Sunday, May 18, 2008

Europe, no longer frozen in time

There's so much dreary jingoistic writing in the Times travel section that the exceptions leap out at you. Here's Dan Barry, whose thoughtful article is only slightly undermined by its American-centric headline, Does the ‘Real’ Ireland Still Exist? .

It's one of the few articles in the Times as a whole that acknowledges our antiquated notions of what a Frenchman looks like, what makes a German dish, who lives in an Irish city, only works if you ignore the impact of economic and demographic changes over the last few decades.

(Now if only the Times could start publishing articles like this about non-Western countries!)

Yes, you can find a thatched cottage here and there, if you try. Yes, you may even encounter a white clot of sheep blocking your rented car’s path, raising from musty memory some postcard caption about Irish Rush Hour. But to wander about, looking to bag with a digital camera some approximation of a time-faded Irish postcard, is to miss the complexities of a country that is thoroughly enjoying its wealth and adapting to its European Union membership while at the same time trying to preserve its dreamlike landscape and proud cultural heritage.

You may indeed hear a young Irish woman suddenly break into song in Kinvara. But you may also walk around the corner and be served dinner by a young man with an Eastern European accent instead of a brogue. Travel 10 miles up the road to Gort and you might wade into a celebration of Brazilian culture, staged by a transplanted community that is now an integral part of that old market town.

There you have it: delightful, post-millennial Ireland. ...

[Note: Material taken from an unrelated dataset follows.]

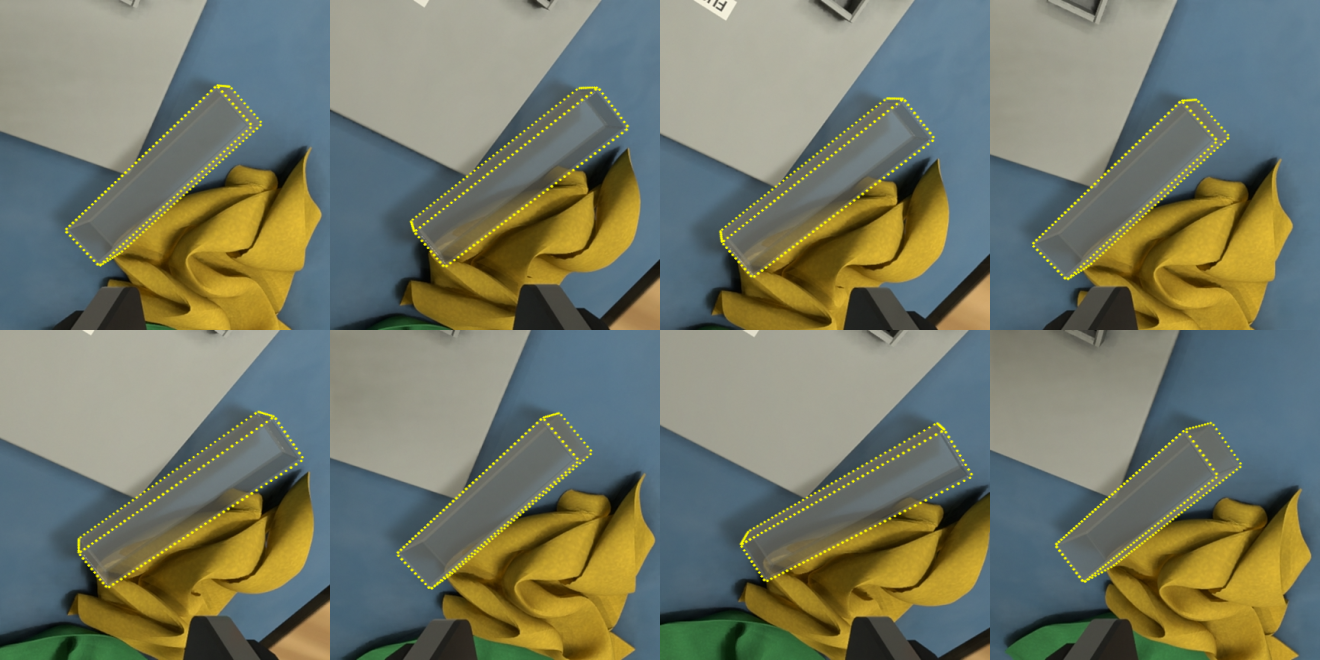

A change in infrastructure is one thing; a change in culture is quite another. And nowhere is this change more strongly felt than in Gort, about 40 miles northeast of the cliffs and just a dozen miles from Kinvara. My mother grew up on a farm near there, and I’ve been visiting Gort since the 1970s. I have watched it gradually grow from an aged and insular town to a bedroom community for Galway City, some 20 miles away. Farms I remember are now Levittown-like subdivisions.

The real change, though, is in Gort’s new and sizable Brazilian community, attracted in part by job opportunities at a local meat-processing plant. The impact has been extraordinary: Brazilian music nights in one of the pubs, Brazilian necessities — from maracuja to mandioca — in the shops, and a Sunday Mass said in Portuguese. There has been the usual awkwardness in this marriage of two distinct cultures, but for the most part the newcomers have been warmly accepted; for example, when carbon monoxide from a faulty oil burner killed two Brazilian men nearly three years ago, townspeople banded together to raise money to help the families.

And every June, Gort serves as host to a traditional Brazilian festival called the Quadrilha. The town center comes alive with folk dances and passionate sambas that could never be confused with an Irish step dance, while the air fills with the aroma of Brazilian cuisine that could never be confused with brown bread and tea.
I do wish Barry had made some acknowledgement that the 'Brazilians' are in many cases by birth now Irish; and I'm sure the 'usual awkwardness' glosses over some pretty ugly patterns; but at least he's trying.